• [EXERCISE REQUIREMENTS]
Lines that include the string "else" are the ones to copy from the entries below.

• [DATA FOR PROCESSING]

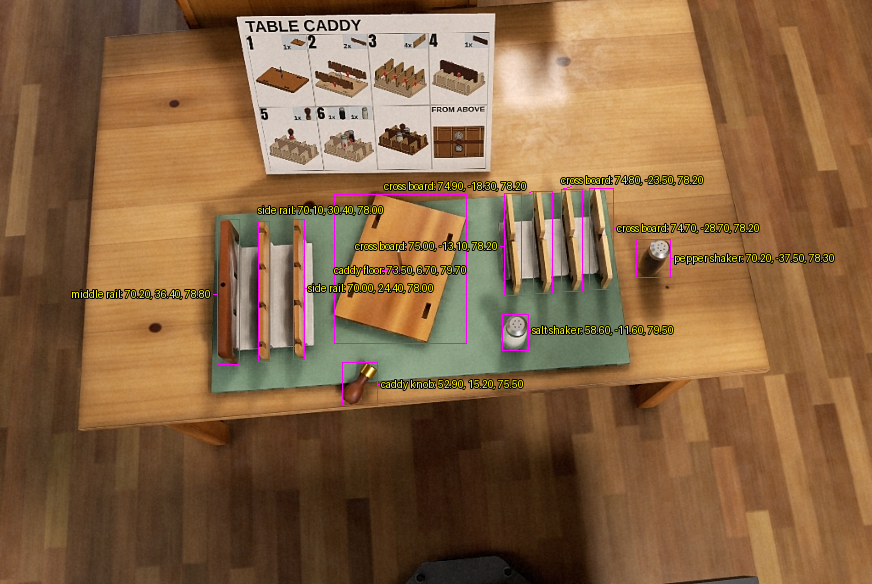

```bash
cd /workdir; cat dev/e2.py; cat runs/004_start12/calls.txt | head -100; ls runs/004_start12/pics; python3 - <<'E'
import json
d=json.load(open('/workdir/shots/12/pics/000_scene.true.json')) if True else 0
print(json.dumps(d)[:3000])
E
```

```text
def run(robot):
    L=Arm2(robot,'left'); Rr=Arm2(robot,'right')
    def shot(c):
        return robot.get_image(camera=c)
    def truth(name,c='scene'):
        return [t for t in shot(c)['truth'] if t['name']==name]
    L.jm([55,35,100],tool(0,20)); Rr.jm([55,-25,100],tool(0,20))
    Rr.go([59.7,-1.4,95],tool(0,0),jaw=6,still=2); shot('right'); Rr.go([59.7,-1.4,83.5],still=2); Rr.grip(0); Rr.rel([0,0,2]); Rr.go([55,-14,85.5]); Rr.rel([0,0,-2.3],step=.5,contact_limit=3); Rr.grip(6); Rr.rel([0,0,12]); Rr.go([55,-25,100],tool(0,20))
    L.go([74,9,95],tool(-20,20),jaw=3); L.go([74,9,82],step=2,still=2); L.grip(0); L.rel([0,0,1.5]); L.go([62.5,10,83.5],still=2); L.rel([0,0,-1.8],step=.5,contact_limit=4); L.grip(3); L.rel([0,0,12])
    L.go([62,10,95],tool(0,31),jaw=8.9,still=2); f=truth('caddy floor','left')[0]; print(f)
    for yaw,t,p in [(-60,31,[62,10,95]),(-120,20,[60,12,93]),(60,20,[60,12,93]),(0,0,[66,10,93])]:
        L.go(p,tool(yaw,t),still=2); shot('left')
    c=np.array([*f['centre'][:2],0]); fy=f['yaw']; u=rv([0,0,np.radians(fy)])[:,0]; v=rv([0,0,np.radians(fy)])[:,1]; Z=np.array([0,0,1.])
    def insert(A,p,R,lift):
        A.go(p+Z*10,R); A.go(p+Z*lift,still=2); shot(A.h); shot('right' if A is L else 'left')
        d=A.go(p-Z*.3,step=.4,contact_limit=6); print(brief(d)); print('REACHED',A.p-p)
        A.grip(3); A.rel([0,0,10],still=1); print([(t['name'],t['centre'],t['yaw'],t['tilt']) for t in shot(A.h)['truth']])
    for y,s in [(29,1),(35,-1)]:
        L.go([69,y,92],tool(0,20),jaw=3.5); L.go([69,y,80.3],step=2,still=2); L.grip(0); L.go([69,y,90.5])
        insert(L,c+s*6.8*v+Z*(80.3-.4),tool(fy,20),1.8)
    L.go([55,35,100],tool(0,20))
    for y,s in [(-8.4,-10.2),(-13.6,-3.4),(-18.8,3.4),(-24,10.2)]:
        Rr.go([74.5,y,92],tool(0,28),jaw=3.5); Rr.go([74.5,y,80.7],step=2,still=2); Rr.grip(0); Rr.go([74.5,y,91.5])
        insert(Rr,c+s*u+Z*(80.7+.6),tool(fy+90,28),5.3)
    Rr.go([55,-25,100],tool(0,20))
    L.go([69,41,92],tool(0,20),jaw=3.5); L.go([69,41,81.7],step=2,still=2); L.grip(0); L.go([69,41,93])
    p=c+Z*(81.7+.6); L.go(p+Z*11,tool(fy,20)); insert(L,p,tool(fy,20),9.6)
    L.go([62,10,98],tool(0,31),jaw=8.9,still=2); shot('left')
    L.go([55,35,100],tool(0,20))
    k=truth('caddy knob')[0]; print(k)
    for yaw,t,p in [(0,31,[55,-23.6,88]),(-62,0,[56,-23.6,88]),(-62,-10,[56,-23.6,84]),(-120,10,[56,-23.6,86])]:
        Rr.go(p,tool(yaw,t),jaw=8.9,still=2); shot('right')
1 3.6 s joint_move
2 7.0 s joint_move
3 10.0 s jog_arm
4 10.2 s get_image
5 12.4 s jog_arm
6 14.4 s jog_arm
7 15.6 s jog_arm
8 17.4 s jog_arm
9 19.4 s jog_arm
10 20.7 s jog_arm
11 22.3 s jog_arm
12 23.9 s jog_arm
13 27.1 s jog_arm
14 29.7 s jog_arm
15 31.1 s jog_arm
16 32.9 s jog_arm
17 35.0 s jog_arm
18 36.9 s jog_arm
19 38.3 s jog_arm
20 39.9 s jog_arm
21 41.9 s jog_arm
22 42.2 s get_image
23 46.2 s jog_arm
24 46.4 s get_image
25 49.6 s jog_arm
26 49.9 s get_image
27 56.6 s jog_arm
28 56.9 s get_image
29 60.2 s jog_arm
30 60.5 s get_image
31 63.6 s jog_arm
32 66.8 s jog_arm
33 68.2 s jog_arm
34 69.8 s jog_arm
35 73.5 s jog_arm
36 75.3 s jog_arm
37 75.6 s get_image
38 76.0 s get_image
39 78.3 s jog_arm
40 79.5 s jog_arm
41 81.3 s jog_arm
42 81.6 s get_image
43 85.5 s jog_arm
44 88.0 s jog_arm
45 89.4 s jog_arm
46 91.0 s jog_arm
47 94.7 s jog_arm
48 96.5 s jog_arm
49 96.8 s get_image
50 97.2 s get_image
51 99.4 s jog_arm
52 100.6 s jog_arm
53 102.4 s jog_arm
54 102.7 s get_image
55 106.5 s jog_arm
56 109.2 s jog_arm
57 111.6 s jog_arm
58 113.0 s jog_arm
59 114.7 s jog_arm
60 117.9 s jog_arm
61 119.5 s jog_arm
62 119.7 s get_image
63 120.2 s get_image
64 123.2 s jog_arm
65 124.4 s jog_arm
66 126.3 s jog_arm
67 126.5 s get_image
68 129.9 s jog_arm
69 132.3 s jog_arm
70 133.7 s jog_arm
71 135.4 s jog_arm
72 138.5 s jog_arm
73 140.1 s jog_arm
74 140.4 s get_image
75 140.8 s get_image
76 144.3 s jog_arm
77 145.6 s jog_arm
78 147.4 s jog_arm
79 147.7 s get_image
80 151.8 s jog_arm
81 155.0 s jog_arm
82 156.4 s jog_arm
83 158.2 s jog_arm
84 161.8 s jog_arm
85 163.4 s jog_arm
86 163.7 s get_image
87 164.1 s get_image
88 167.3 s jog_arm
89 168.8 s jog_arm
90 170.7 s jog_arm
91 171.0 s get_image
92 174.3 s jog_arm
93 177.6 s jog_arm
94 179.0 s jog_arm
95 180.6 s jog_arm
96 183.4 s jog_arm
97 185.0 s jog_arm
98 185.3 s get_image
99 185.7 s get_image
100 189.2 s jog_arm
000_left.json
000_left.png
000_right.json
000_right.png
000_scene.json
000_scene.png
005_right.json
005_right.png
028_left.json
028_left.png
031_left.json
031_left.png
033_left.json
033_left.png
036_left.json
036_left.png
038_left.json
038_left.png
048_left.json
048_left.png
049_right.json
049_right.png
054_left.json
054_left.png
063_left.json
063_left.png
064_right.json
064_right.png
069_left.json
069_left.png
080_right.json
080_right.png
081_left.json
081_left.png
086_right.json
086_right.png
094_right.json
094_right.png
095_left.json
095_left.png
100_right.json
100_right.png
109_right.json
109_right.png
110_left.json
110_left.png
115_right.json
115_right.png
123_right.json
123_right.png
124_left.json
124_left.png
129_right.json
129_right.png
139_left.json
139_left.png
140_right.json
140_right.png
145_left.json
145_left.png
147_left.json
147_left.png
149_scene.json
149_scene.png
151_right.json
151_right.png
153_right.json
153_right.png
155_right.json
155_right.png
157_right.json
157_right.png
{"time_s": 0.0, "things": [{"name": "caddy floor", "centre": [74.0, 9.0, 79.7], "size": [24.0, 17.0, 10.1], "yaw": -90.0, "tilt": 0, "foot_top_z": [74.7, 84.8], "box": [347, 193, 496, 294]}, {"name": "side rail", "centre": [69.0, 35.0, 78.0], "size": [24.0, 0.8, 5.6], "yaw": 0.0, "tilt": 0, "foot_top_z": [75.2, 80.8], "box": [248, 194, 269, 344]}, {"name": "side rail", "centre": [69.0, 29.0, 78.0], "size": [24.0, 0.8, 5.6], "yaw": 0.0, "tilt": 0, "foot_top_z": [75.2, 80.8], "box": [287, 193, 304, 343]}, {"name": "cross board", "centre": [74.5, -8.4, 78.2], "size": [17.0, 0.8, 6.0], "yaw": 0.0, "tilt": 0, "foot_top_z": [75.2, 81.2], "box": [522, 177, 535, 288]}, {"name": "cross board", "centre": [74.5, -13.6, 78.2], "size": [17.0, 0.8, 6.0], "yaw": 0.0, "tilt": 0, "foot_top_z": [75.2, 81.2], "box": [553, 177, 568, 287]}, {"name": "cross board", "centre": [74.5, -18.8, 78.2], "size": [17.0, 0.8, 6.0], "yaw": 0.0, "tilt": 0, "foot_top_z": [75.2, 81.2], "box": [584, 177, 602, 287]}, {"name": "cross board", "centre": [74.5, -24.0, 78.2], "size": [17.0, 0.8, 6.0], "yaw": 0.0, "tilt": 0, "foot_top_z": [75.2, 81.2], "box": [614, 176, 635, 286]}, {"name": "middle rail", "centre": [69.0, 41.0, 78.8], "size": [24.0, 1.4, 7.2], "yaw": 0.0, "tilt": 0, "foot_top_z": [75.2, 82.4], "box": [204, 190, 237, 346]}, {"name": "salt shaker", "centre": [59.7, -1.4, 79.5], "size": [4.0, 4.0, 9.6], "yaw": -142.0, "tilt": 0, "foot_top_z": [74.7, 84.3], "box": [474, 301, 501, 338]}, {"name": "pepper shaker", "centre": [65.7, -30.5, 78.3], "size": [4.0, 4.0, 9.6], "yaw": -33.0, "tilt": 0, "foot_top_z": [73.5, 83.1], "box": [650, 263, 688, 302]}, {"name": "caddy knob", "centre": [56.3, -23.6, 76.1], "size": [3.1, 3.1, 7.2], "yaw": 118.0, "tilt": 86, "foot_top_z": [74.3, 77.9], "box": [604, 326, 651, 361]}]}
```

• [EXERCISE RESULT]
d=json.load(open('/workdir/shots/12/pics/000_scene.true.json')) if True else 0
        A.go(p+Z*10,R); A.go(p+Z*lift,still=2); shot(A.h); shot('right' if A is L else 'left')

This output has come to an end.